In a large bowl, toss the pork with 2 tsp. salt, 3/4 tsp. pepper, the sugar, paprika, chili powder, cumin, and garlic powder. Let sit at room temperature 1 hour, or refrigerate for up to 24 hours.
Heat a large, heavy Dutch oven over medium-high heat. Add the flour to a shallow bowl, and dredge the ribs to coat evenly. Add 2 Tbs. of the oil to the Dutch oven, and when shimmering, add half of the ribs, evenly spaced. Cook, undisturbed, until the pork is browned around the edges and easily releases when lifted with tongs, about 3 minutes. Reduce the heat to medium, flip the ribs, and cook until browned, about 2 minutes. Transfer to a large plate. Add another 1 Tbs. of the oil, and cook the remaining ribs in the same manner; transfer to the plate.

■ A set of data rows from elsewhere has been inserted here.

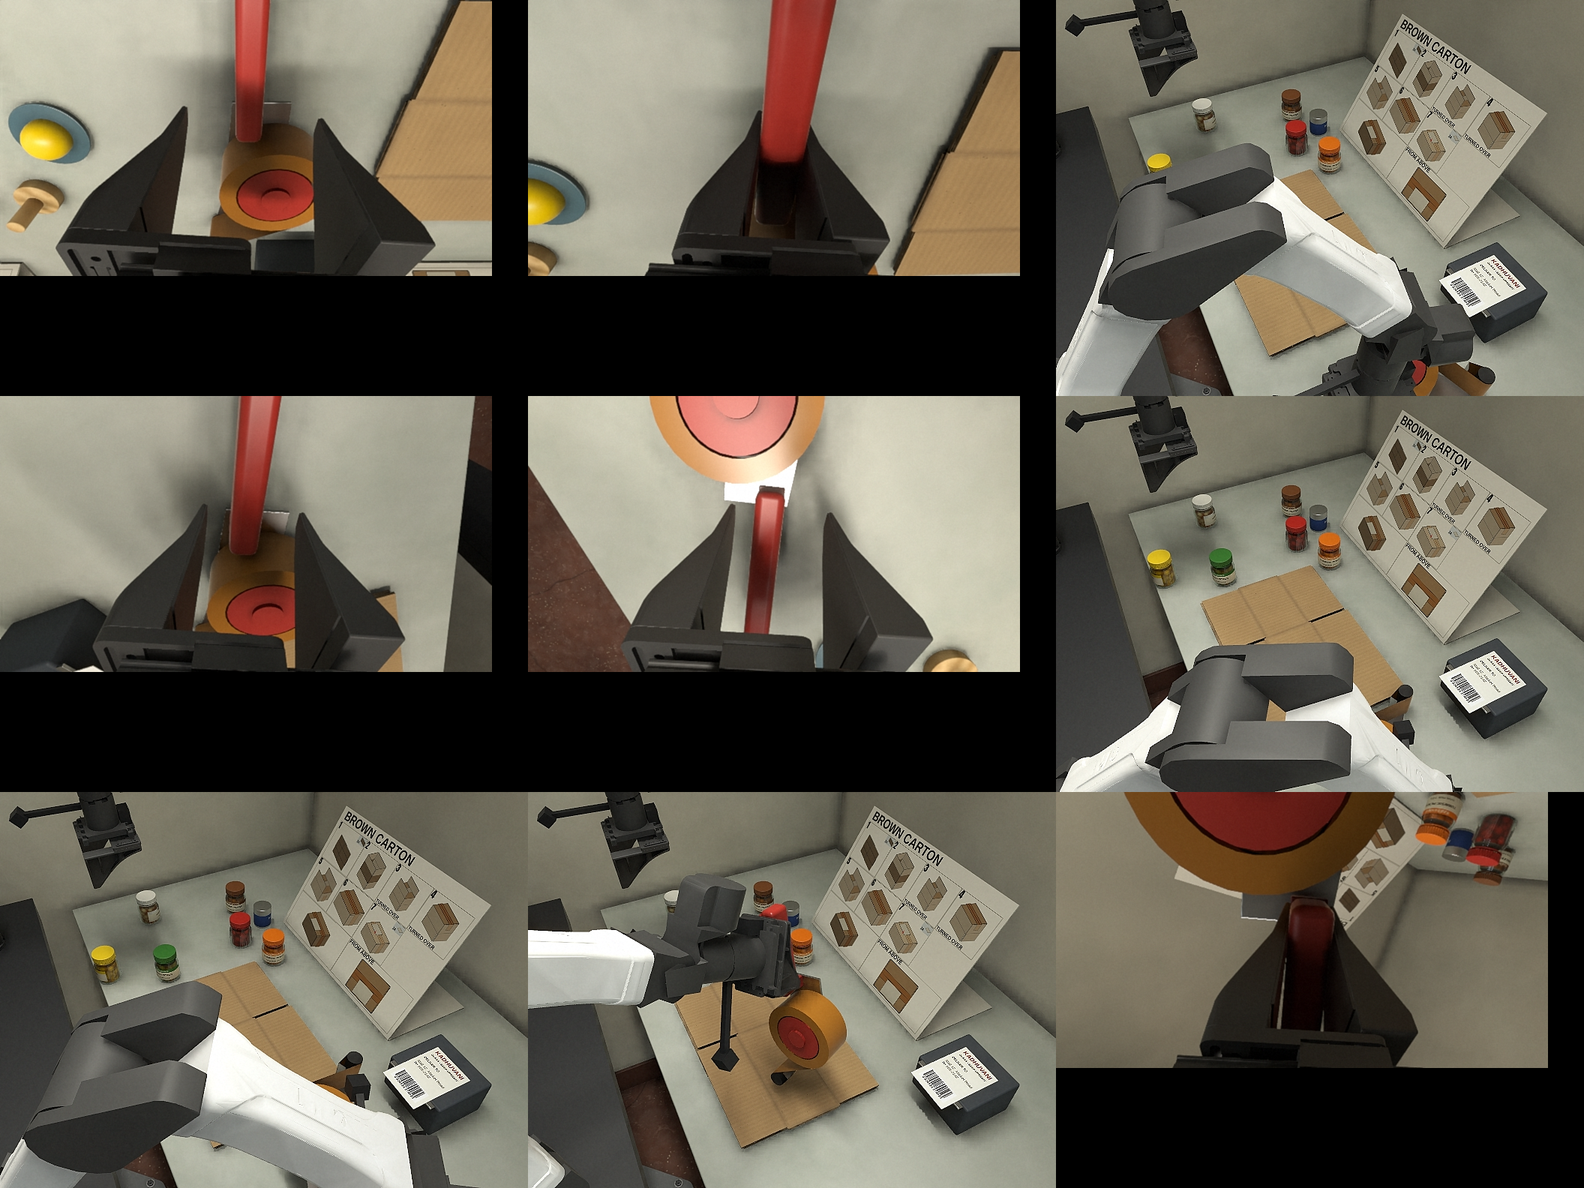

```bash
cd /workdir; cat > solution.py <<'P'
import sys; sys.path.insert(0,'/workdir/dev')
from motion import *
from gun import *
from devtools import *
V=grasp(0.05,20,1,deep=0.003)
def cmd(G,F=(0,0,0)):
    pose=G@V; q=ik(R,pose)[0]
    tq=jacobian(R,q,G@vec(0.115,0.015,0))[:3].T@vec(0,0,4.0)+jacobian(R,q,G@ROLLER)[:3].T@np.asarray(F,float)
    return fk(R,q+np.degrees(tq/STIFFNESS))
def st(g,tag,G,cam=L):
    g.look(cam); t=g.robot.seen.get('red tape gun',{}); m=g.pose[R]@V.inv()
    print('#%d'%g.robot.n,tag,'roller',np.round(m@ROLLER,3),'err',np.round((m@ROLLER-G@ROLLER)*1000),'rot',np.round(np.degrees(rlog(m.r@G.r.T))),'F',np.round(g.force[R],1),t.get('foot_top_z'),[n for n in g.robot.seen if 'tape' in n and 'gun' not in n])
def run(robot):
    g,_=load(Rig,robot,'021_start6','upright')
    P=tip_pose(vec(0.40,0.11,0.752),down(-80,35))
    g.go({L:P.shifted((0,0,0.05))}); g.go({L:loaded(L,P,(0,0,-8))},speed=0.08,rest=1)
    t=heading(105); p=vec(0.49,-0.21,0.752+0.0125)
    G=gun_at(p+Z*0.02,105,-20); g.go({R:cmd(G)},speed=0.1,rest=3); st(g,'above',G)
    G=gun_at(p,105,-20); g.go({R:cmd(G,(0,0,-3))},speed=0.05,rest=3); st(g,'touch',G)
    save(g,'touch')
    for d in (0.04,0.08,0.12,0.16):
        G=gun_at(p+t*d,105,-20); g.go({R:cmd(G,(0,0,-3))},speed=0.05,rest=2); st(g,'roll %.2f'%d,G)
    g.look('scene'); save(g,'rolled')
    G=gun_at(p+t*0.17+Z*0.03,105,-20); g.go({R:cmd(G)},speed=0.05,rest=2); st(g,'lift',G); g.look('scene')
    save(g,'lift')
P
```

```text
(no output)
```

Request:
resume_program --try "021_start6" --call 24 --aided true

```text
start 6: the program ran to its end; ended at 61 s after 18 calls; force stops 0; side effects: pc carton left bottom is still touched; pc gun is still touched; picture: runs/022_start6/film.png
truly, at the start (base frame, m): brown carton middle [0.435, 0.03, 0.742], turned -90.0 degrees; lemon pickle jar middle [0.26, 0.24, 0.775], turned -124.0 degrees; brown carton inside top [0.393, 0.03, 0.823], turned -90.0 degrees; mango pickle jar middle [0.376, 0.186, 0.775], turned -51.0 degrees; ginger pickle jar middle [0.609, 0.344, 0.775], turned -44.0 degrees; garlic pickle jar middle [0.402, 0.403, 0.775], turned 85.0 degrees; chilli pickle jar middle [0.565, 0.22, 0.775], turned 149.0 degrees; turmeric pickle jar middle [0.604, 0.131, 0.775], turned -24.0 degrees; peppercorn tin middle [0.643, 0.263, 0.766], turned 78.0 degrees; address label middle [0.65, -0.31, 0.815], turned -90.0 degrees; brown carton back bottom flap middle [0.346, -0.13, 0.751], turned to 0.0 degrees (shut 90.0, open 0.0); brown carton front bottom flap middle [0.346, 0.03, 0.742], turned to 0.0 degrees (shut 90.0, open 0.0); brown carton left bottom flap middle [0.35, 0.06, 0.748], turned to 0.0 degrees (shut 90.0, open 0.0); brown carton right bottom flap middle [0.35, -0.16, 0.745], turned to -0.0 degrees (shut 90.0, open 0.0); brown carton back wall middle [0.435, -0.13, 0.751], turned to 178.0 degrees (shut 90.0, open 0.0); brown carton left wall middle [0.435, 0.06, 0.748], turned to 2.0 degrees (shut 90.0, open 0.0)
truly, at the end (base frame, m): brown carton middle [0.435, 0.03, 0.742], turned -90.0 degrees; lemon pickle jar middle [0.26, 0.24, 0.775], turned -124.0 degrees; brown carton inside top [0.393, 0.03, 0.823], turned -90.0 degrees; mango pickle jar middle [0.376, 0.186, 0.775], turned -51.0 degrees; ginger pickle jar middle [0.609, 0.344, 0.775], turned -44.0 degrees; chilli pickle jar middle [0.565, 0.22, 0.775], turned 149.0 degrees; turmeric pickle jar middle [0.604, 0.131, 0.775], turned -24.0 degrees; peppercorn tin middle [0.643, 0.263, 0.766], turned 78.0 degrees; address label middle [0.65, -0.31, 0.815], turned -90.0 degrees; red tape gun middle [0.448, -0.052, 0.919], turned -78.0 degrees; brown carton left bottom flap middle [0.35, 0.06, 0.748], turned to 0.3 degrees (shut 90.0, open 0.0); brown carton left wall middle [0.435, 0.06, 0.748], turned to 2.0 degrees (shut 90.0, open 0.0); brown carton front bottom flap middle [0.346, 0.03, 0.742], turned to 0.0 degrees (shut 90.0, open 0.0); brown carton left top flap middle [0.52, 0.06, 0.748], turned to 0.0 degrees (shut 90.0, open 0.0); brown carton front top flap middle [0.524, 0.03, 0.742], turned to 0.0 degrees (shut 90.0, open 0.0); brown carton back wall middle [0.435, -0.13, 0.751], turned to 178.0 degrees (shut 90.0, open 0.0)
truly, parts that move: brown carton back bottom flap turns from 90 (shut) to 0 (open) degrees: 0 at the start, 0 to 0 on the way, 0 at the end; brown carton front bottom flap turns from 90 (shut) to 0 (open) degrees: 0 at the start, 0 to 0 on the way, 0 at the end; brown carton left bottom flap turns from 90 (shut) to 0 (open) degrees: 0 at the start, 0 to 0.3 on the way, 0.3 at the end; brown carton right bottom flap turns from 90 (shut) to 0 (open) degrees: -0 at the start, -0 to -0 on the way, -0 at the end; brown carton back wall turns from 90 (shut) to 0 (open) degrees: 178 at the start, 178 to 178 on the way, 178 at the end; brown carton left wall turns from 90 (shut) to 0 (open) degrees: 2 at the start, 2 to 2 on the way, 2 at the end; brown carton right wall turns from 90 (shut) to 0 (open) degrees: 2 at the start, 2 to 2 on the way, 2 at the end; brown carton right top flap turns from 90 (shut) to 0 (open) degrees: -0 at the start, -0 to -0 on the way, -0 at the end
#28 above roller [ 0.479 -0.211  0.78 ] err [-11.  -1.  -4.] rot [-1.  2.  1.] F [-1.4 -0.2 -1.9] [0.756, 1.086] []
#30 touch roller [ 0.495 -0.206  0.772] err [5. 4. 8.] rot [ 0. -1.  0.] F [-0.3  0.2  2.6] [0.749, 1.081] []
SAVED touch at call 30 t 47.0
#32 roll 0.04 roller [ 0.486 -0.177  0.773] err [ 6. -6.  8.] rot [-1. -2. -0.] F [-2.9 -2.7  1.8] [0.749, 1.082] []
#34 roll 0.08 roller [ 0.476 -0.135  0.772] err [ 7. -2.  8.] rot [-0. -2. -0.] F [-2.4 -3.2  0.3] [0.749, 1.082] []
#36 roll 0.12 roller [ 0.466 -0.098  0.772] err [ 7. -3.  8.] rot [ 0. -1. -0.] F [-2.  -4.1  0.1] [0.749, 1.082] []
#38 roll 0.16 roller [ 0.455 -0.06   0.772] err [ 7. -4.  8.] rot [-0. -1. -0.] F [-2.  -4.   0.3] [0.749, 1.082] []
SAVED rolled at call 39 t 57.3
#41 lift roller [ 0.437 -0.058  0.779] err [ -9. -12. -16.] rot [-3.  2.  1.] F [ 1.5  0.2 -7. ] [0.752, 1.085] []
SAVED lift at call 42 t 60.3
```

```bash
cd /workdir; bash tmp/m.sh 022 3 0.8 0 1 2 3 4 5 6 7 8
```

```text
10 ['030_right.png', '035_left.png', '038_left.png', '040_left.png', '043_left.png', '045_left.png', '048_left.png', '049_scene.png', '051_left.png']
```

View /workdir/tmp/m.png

Add the remaining 1 Tbs. oil, and the garlic. When the garlic begins to sizzle, add the collards. Cook, stirring, until the greens are wilted, about 2 minutes. Add the chicken broth. Reduce the heat to medium low, and add the black-eyed peas, ham, and the browned pork and any juices. Cover and cook, stirring occasionally, until the pork is cooked through and the broth thickens, about 25 minutes.